En dépit de l’amélioration des conditions globales de travail dans les établissements hospitaliers, le manque de moyens et de prise en charge démotive les médecins dans la plupart des villes algériennes. Tel est le constat fait par Ilyes Akhamouk, chef de service des maladies infectieuses à l’établissement public hospitalier de Tamanrasset, lors de son passage hier à «L’Invité de la rédaction» de la radio Chaîne 3.
Ce phénomène, loin d’être banal, s'explique, selon lui, par la conjugaison de plusieurs facteurs, dont le plus important est «une carence de moyens techniques». A titre illustratif, il cite l’exemple de radiologues qui, dira-t-il, «ne veulent pas travailler dans certaines villes à cause de l’absence d’IRM. Car, travailler des années durant sans matériel, c’est perdre sa formation». Il a diagnostiqué d’autres causes; telles que les problèmes de logement, de rémunération et de transport. «En matière d’infrastructures, il y a une réelle avancée dans les wilayas, mais je pense que la locomotive, c’est toujours le facteur humain», met-il en exergue. Il lance un appel pour une meilleure prise en charge du personnel médical pour soigner les Algériens.
Dans ce contexte, il faut rappeler que des contrats de 6 ans seront signés avec les médecins spécialistes fraîchement diplômés pour travailler dans les wilayas du Sud, dans le but de remédier au manque de spécialistes au niveau des établissements de santé de ces régions. Abdelhak Saihi, ministre de la Santé, avait déjà déclaré que «le secteur de la Santé a ouvert plusieurs chantiers de réflexion sur les moyens d'améliorer les conditions socioprofessionnelles des travailleurs du secteur, notamment le corps médical, dans le cadre d'un programme national dans l'intérêt du patient». L’urgence est d'atténuer la répartition inégalitaire de personnels entre régions, institutions, services, source principale de dépenses improductives et de mécontentement des acteurs du système de soins et des citoyens.

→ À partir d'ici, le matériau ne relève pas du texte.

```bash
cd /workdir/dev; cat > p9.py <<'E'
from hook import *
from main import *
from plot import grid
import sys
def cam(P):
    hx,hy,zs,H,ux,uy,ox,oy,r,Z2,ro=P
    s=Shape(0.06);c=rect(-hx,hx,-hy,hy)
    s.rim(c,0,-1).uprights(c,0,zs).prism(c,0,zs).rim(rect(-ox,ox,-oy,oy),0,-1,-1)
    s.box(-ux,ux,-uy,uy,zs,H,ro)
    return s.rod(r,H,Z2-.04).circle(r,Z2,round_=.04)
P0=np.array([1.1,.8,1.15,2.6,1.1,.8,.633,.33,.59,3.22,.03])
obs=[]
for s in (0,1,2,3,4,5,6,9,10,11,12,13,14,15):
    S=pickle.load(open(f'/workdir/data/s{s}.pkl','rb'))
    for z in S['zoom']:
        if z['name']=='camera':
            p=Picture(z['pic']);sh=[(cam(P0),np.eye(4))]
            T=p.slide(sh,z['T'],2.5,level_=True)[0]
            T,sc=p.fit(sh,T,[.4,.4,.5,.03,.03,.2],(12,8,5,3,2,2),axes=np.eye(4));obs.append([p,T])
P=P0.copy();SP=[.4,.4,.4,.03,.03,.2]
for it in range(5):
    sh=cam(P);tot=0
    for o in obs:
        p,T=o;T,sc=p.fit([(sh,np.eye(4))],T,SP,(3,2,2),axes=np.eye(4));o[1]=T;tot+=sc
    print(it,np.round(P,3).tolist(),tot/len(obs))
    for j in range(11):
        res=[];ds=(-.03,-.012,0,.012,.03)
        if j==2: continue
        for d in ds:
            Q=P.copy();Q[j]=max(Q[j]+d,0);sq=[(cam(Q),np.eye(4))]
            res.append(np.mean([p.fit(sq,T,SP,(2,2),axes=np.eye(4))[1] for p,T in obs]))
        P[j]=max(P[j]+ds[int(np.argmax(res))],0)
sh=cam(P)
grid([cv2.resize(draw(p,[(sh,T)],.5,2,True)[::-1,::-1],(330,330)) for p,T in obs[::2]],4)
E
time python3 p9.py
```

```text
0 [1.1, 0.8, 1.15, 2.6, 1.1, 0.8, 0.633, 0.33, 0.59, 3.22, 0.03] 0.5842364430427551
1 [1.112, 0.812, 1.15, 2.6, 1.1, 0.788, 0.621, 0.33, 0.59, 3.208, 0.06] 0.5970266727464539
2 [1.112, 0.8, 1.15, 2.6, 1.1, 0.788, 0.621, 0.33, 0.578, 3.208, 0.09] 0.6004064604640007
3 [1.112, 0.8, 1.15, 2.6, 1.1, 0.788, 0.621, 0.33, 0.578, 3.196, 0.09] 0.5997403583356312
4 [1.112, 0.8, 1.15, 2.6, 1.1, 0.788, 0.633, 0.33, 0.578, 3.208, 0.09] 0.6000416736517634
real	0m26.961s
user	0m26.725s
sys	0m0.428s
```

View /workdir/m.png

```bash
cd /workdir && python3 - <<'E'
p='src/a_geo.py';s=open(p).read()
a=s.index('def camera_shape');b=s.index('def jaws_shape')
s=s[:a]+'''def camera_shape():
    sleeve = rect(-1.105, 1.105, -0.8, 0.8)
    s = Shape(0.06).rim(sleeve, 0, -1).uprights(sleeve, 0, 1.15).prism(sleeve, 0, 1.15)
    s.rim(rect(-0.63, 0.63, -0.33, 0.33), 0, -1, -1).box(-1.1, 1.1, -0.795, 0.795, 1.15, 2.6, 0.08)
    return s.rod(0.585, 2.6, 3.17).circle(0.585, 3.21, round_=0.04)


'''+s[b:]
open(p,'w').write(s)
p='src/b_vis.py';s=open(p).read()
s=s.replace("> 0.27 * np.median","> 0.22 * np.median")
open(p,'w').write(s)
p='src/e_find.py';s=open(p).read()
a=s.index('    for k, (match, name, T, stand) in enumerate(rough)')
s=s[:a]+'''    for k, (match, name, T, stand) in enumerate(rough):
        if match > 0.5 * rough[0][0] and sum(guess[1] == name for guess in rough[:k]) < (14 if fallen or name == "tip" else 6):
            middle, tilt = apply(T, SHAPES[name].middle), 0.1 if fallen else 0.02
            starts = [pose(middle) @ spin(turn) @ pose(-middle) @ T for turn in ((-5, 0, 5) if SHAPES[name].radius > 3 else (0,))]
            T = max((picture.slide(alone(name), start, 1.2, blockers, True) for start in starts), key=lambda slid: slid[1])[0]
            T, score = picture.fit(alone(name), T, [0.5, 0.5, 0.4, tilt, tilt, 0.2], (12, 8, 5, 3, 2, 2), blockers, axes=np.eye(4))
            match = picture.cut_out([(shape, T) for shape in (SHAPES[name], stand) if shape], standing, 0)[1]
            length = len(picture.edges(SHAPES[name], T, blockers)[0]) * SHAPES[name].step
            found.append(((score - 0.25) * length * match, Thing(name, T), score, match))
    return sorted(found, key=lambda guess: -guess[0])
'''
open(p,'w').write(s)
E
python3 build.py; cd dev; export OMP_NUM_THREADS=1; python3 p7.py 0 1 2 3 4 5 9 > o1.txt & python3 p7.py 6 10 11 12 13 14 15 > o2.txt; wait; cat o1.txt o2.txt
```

Ces inégalités doivent être étudiées, au delà de la dimension économique qui ne les explique seulement qu’en partie. Ilyes Akhamouk aborde aussi un autre sujet d’actualité très délicat : le départ massif de médecins vers l’étranger. Cette fuite des praticiens de la santé et la possible désertion des hôpitaux du pays ne sont pas sans conséquences et inquiètent. En cause, des conditions de travail difficiles et l’absence d’infrastructures adaptées pour effectuer correctement leur métier.
A moyen terme, cet exode menace la pérennité même du système de santé. L'Algérie a perdu des milliers de médecins hautement qualifiés et expérimentés ces dernières années, qui sont partis en France. Sans compter ceux qui ont choisi d'autres destinations, comme le Canada, la Grande-Bretagne ou encore le Moyen-Orient. La multiplication des offres d’emploi à l’étranger et particulièrement l’augmentation à 2700 des postes de médecins ouverts aux étrangers par la France inquiètent et font craindre une nouvelle saignée au sein du personnel médical algérien.
Le Dr Ilyes Akhamouk en est pleinement conscient et appelle à «agir vite pour limiter cette hémorragie» avec des mesures incitatives, concrètes et opérationnelles pour garder cette «matière grise» au niveau national. L’intervenant insiste, particulièrement, sur la nécessité d’élaborer une stratégie pour inciter les médecins à s’installer dans les wilayas du Sud et frontalières, où il y a un risque de réémergence de maladies infectieuses. «Avec le réchauffement climatique et l’instabilité politique au Sahel, des maladies tropicales risquent de s’introduire en Algérie», met-il en garde. Il a ajouté qu’une augmentation sensible des cas de paludisme a été observée : entre 150 et 1000 cas ont été enregistrés en moyenne en 10 ans.